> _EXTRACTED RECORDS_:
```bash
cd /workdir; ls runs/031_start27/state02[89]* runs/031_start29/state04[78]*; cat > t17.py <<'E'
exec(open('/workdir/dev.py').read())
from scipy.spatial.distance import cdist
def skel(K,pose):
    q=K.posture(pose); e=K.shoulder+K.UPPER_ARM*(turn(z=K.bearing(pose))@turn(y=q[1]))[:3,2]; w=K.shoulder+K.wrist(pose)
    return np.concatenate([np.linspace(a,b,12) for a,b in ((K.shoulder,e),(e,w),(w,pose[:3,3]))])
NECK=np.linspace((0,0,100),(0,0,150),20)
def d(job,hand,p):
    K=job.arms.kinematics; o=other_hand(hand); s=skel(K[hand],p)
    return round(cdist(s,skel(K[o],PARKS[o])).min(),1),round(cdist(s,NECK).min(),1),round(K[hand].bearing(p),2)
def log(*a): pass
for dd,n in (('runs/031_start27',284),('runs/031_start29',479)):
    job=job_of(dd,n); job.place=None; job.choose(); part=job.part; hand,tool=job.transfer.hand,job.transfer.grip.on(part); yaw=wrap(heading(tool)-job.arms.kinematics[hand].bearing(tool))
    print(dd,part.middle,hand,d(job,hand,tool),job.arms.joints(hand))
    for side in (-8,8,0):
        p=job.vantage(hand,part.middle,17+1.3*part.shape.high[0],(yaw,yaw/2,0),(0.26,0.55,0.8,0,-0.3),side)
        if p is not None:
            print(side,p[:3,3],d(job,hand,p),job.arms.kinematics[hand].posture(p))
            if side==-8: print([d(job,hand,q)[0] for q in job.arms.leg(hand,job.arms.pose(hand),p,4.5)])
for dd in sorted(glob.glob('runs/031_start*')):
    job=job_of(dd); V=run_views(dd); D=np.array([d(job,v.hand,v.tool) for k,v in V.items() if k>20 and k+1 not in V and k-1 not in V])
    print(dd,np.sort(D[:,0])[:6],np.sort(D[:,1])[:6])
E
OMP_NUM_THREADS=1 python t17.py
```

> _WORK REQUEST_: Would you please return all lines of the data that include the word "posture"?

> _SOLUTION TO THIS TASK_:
    q=K.posture(pose); e=K.shoulder+K.UPPER_ARM*(turn(z=K.bearing(pose))@turn(y=q[1]))[:3,2]; w=K.shoulder+K.wrist(pose)
            print(side,p[:3,3],d(job,hand,p),job.arms.kinematics[hand].posture(p))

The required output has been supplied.